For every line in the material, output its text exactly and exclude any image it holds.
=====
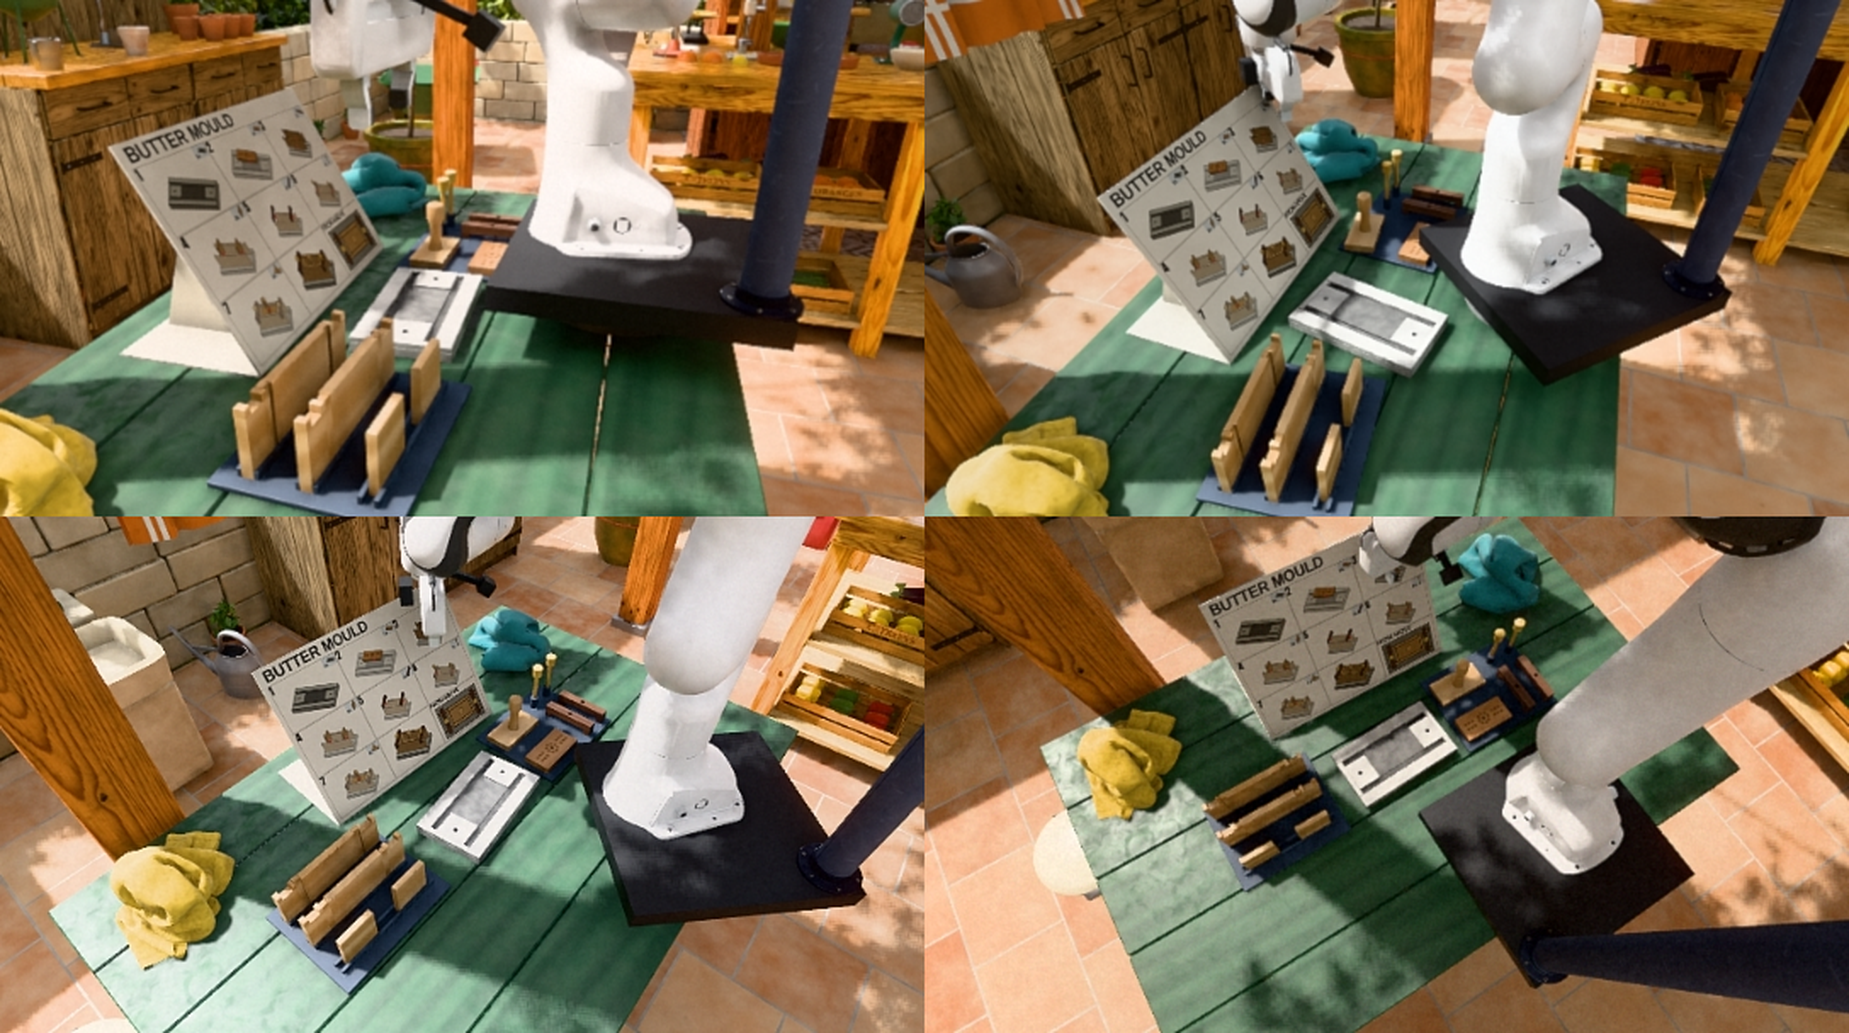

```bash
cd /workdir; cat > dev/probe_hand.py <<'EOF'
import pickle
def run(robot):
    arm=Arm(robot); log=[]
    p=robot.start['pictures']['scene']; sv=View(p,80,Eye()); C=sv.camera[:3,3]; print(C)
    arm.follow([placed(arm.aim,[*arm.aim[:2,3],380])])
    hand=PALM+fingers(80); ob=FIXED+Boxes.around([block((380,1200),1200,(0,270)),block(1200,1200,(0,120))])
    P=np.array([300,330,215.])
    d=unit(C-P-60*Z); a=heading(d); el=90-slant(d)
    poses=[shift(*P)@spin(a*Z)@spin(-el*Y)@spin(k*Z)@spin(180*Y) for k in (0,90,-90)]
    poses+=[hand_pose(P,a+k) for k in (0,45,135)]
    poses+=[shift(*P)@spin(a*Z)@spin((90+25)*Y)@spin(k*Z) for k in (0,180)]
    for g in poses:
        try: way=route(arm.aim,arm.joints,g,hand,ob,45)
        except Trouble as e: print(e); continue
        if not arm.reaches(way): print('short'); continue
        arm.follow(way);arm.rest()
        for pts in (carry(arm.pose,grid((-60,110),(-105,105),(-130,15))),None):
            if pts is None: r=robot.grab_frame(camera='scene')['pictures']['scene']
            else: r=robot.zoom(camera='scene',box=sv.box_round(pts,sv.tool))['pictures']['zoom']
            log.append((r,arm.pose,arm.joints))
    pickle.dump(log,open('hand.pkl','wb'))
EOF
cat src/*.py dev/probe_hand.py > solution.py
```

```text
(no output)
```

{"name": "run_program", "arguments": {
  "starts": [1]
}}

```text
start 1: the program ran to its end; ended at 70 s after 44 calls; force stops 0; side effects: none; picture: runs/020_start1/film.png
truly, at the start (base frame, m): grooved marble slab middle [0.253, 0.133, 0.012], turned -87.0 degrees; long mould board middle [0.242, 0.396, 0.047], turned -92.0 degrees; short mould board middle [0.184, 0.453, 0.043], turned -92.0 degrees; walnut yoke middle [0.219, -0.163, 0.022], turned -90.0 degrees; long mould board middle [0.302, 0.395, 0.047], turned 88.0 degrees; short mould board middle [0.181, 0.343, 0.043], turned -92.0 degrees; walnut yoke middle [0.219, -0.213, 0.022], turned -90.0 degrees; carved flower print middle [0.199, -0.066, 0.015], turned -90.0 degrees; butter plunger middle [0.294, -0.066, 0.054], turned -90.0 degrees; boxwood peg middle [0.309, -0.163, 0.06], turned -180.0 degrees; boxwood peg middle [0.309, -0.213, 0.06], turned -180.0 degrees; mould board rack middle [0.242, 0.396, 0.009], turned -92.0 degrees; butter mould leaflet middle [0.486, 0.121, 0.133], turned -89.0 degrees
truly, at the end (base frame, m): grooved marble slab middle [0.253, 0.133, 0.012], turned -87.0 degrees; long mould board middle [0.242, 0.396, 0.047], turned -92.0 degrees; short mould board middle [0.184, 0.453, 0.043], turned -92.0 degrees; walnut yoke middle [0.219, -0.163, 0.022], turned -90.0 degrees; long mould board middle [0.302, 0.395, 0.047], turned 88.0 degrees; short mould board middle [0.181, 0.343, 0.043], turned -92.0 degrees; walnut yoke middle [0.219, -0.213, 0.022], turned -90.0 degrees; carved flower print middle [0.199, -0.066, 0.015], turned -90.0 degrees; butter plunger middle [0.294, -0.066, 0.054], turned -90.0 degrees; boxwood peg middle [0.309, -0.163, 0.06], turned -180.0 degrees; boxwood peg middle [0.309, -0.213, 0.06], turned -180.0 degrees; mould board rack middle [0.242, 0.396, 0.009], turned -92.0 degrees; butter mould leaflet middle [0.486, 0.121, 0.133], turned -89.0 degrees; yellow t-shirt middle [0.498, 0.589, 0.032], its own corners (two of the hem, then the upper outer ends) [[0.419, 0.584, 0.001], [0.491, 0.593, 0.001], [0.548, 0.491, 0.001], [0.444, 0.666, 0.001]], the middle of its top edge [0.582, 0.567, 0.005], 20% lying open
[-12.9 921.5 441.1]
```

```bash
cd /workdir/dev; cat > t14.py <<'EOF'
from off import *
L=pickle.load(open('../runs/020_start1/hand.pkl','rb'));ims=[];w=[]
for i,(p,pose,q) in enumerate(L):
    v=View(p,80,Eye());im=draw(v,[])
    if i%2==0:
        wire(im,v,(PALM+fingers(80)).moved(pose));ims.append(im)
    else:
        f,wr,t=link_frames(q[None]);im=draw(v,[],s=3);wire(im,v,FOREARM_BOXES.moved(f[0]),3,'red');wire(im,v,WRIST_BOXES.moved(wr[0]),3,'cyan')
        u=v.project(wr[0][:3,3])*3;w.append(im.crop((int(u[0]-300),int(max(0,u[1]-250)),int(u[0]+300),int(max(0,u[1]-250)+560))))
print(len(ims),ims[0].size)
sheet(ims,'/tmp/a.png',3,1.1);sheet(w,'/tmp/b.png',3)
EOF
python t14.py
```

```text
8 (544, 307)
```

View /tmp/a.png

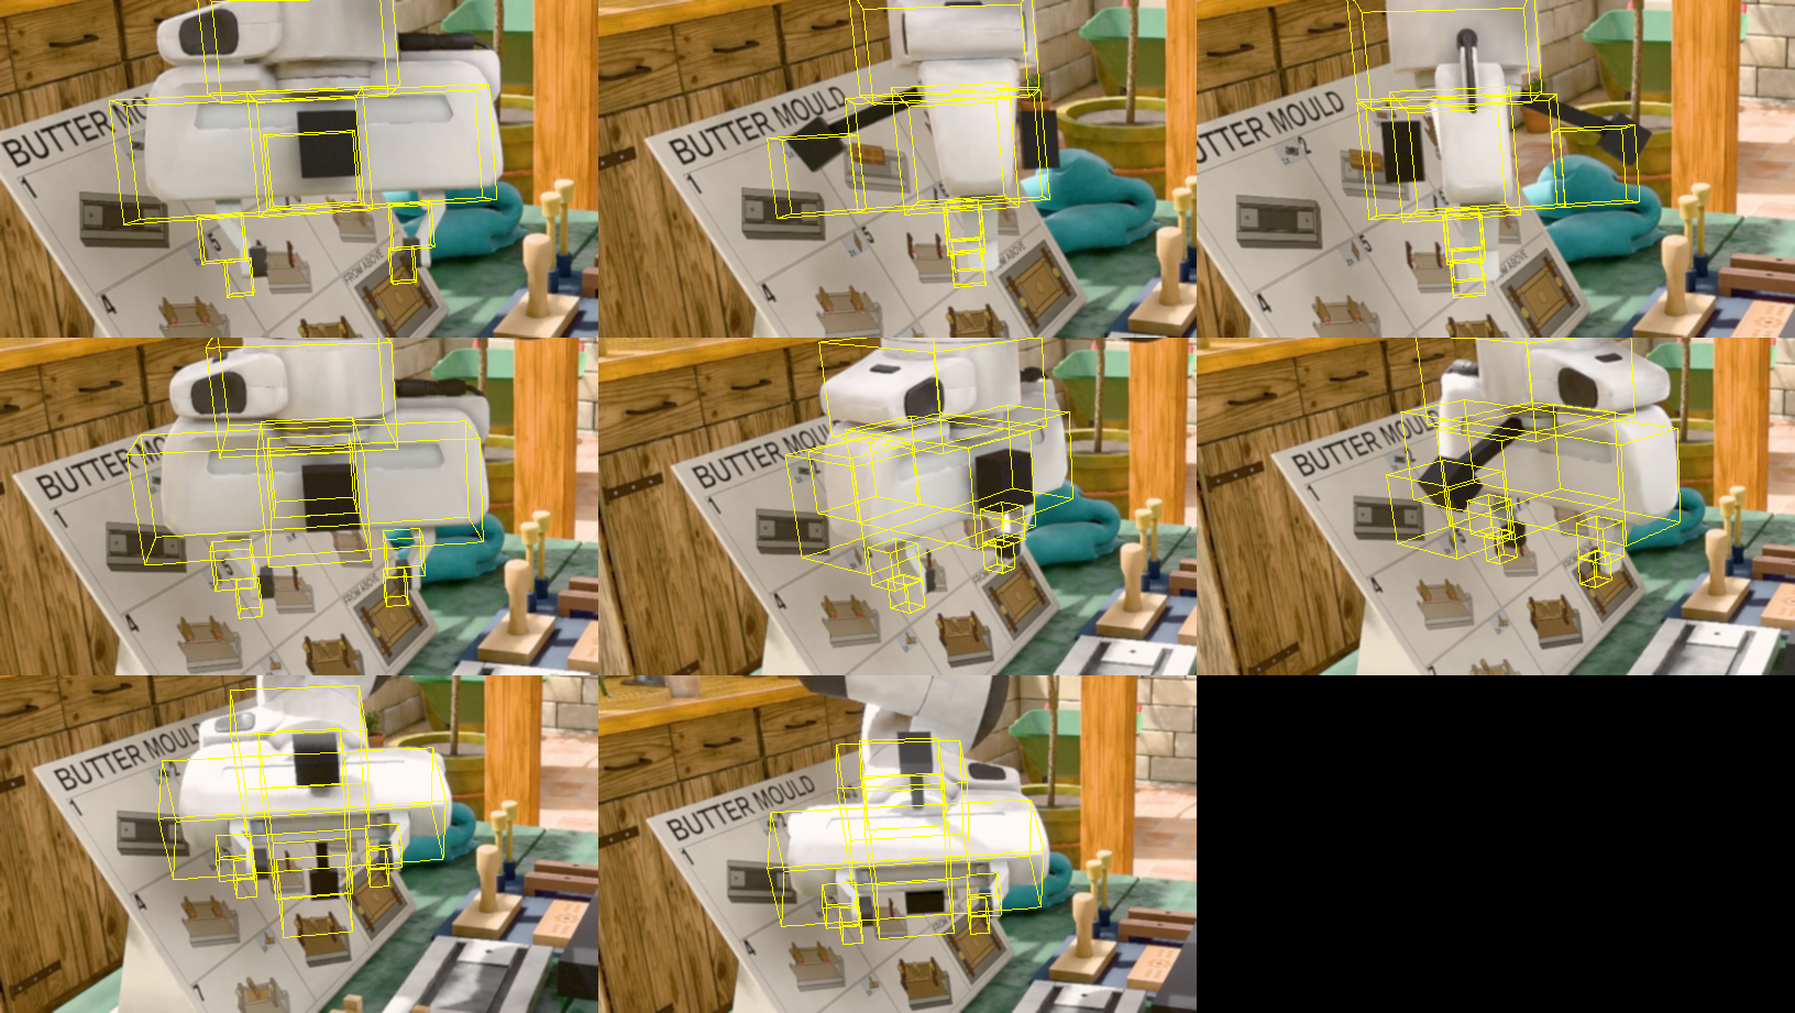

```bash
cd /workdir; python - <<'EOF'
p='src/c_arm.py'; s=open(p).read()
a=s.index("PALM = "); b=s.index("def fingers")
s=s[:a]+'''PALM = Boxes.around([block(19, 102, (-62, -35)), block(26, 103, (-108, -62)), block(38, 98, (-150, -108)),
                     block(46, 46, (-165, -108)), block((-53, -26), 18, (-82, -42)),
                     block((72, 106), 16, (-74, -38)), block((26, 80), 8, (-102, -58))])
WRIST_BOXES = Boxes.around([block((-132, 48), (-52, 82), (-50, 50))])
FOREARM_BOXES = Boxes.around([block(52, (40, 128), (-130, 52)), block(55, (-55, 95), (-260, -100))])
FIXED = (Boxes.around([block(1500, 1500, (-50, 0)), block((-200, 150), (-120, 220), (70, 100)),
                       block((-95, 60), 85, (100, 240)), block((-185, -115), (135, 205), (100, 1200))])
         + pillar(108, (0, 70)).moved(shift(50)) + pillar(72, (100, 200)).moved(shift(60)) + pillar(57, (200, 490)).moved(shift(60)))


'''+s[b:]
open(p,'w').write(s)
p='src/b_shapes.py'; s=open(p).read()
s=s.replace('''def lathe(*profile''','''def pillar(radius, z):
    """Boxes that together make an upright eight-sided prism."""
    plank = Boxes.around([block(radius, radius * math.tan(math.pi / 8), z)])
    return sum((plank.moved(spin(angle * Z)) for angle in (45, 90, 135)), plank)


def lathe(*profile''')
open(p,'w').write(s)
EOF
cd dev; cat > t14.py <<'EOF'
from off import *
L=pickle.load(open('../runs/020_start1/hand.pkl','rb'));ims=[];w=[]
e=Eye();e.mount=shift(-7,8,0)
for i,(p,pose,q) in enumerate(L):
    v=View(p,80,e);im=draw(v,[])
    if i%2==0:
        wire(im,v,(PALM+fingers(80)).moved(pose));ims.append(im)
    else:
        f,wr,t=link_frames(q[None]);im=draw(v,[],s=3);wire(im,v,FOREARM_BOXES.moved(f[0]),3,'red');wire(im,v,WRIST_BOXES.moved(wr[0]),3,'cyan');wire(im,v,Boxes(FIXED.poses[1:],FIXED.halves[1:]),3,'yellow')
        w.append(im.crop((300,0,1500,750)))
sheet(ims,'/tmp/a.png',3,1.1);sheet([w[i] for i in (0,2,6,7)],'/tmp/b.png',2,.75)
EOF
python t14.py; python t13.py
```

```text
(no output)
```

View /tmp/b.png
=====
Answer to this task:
```bash
cd /workdir; cat > dev/probe_hand.py <<'EOF'
import pickle
def run(robot):
    arm=Arm(robot); log=[]
    p=robot.start['pictures']['scene']; sv=View(p,80,Eye()); C=sv.camera[:3,3]; print(C)
    arm.follow([placed(arm.aim,[*arm.aim[:2,3],380])])
    hand=PALM+fingers(80); ob=FIXED+Boxes.around([block((380,1200),1200,(0,270)),block(1200,1200,(0,120))])
    P=np.array([300,330,215.])
    d=unit(C-P-60*Z); a=heading(d); el=90-slant(d)
    poses=[shift(*P)@spin(a*Z)@spin(-el*Y)@spin(k*Z)@spin(180*Y) for k in (0,90,-90)]
    poses+=[hand_pose(P,a+k) for k in (0,45,135)]
    poses+=[shift(*P)@spin(a*Z)@spin((90+25)*Y)@spin(k*Z) for k in (0,180)]
    for g in poses:
        try: way=route(arm.aim,arm.joints,g,hand,ob,45)
        except Trouble as e: print(e); continue
        if not arm.reaches(way): print('short'); continue
        arm.follow(way);arm.rest()
        for pts in (carry(arm.pose,grid((-60,110),(-105,105),(-130,15))),None):
            if pts is None: r=robot.grab_frame(camera='scene')['pictures']['scene']
            else: r=robot.zoom(camera='scene',box=sv.box_round(pts,sv.tool))['pictures']['zoom']
            log.append((r,arm.pose,arm.joints))
    pickle.dump(log,open('hand.pkl','wb'))
EOF
cat src/*.py dev/probe_hand.py > solution.py
```

```text
(no output)
```

{"name": "run_program", "arguments": {
  "starts": [1]
}}

```text
start 1: the program ran to its end; ended at 70 s after 44 calls; force stops 0; side effects: none; picture: runs/020_start1/film.png
truly, at the start (base frame, m): grooved marble slab middle [0.253, 0.133, 0.012], turned -87.0 degrees; long mould board middle [0.242, 0.396, 0.047], turned -92.0 degrees; short mould board middle [0.184, 0.453, 0.043], turned -92.0 degrees; walnut yoke middle [0.219, -0.163, 0.022], turned -90.0 degrees; long mould board middle [0.302, 0.395, 0.047], turned 88.0 degrees; short mould board middle [0.181, 0.343, 0.043], turned -92.0 degrees; walnut yoke middle [0.219, -0.213, 0.022], turned -90.0 degrees; carved flower print middle [0.199, -0.066, 0.015], turned -90.0 degrees; butter plunger middle [0.294, -0.066, 0.054], turned -90.0 degrees; boxwood peg middle [0.309, -0.163, 0.06], turned -180.0 degrees; boxwood peg middle [0.309, -0.213, 0.06], turned -180.0 degrees; mould board rack middle [0.242, 0.396, 0.009], turned -92.0 degrees; butter mould leaflet middle [0.486, 0.121, 0.133], turned -89.0 degrees
truly, at the end (base frame, m): grooved marble slab middle [0.253, 0.133, 0.012], turned -87.0 degrees; long mould board middle [0.242, 0.396, 0.047], turned -92.0 degrees; short mould board middle [0.184, 0.453, 0.043], turned -92.0 degrees; walnut yoke middle [0.219, -0.163, 0.022], turned -90.0 degrees; long mould board middle [0.302, 0.395, 0.047], turned 88.0 degrees; short mould board middle [0.181, 0.343, 0.043], turned -92.0 degrees; walnut yoke middle [0.219, -0.213, 0.022], turned -90.0 degrees; carved flower print middle [0.199, -0.066, 0.015], turned -90.0 degrees; butter plunger middle [0.294, -0.066, 0.054], turned -90.0 degrees; boxwood peg middle [0.309, -0.163, 0.06], turned -180.0 degrees; boxwood peg middle [0.309, -0.213, 0.06], turned -180.0 degrees; mould board rack middle [0.242, 0.396, 0.009], turned -92.0 degrees; butter mould leaflet middle [0.486, 0.121, 0.133], turned -89.0 degrees; yellow t-shirt middle [0.498, 0.589, 0.032], its own corners (two of the hem, then the upper outer ends) [[0.419, 0.584, 0.001], [0.491, 0.593, 0.001], [0.548, 0.491, 0.001], [0.444, 0.666, 0.001]], the middle of its top edge [0.582, 0.567, 0.005], 20% lying open
[-12.9 921.5 441.1]
```

```bash
cd /workdir/dev; cat > t14.py <<'EOF'
from off import *
L=pickle.load(open('../runs/020_start1/hand.pkl','rb'));ims=[];w=[]
for i,(p,pose,q) in enumerate(L):
    v=View(p,80,Eye());im=draw(v,[])
    if i%2==0:
        wire(im,v,(PALM+fingers(80)).moved(pose));ims.append(im)
    else:
        f,wr,t=link_frames(q[None]);im=draw(v,[],s=3);wire(im,v,FOREARM_BOXES.moved(f[0]),3,'red');wire(im,v,WRIST_BOXES.moved(wr[0]),3,'cyan')
        u=v.project(wr[0][:3,3])*3;w.append(im.crop((int(u[0]-300),int(max(0,u[1]-250)),int(u[0]+300),int(max(0,u[1]-250)+560))))
print(len(ims),ims[0].size)
sheet(ims,'/tmp/a.png',3,1.1);sheet(w,'/tmp/b.png',3)
EOF
python t14.py
```

```text
8 (544, 307)
```

View /tmp/a.png


```bash
cd /workdir; python - <<'EOF'
p='src/c_arm.py'; s=open(p).read()
a=s.index("PALM = "); b=s.index("def fingers")
s=s[:a]+'''PALM = Boxes.around([block(19, 102, (-62, -35)), block(26, 103, (-108, -62)), block(38, 98, (-150, -108)),
                     block(46, 46, (-165, -108)), block((-53, -26), 18, (-82, -42)),
                     block((72, 106), 16, (-74, -38)), block((26, 80), 8, (-102, -58))])
WRIST_BOXES = Boxes.around([block((-132, 48), (-52, 82), (-50, 50))])
FOREARM_BOXES = Boxes.around([block(52, (40, 128), (-130, 52)), block(55, (-55, 95), (-260, -100))])
FIXED = (Boxes.around([block(1500, 1500, (-50, 0)), block((-200, 150), (-120, 220), (70, 100)),
                       block((-95, 60), 85, (100, 240)), block((-185, -115), (135, 205), (100, 1200))])
         + pillar(108, (0, 70)).moved(shift(50)) + pillar(72, (100, 200)).moved(shift(60)) + pillar(57, (200, 490)).moved(shift(60)))


'''+s[b:]
open(p,'w').write(s)
p='src/b_shapes.py'; s=open(p).read()
s=s.replace('''def lathe(*profile''','''def pillar(radius, z):
    """Boxes that together make an upright eight-sided prism."""
    plank = Boxes.around([block(radius, radius * math.tan(math.pi / 8), z)])
    return sum((plank.moved(spin(angle * Z)) for angle in (45, 90, 135)), plank)


def lathe(*profile''')
open(p,'w').write(s)
EOF
cd dev; cat > t14.py <<'EOF'
from off import *
L=pickle.load(open('../runs/020_start1/hand.pkl','rb'));ims=[];w=[]
e=Eye();e.mount=shift(-7,8,0)
for i,(p,pose,q) in enumerate(L):
    v=View(p,80,e);im=draw(v,[])
    if i%2==0:
        wire(im,v,(PALM+fingers(80)).moved(pose));ims.append(im)
    else:
        f,wr,t=link_frames(q[None]);im=draw(v,[],s=3);wire(im,v,FOREARM_BOXES.moved(f[0]),3,'red');wire(im,v,WRIST_BOXES.moved(wr[0]),3,'cyan');wire(im,v,Boxes(FIXED.poses[1:],FIXED.halves[1:]),3,'yellow')
        w.append(im.crop((300,0,1500,750)))
sheet(ims,'/tmp/a.png',3,1.1);sheet([w[i] for i in (0,2,6,7)],'/tmp/b.png',2,.75)
EOF
python t14.py; python t13.py
```

```text
(no output)
```

View /tmp/b.png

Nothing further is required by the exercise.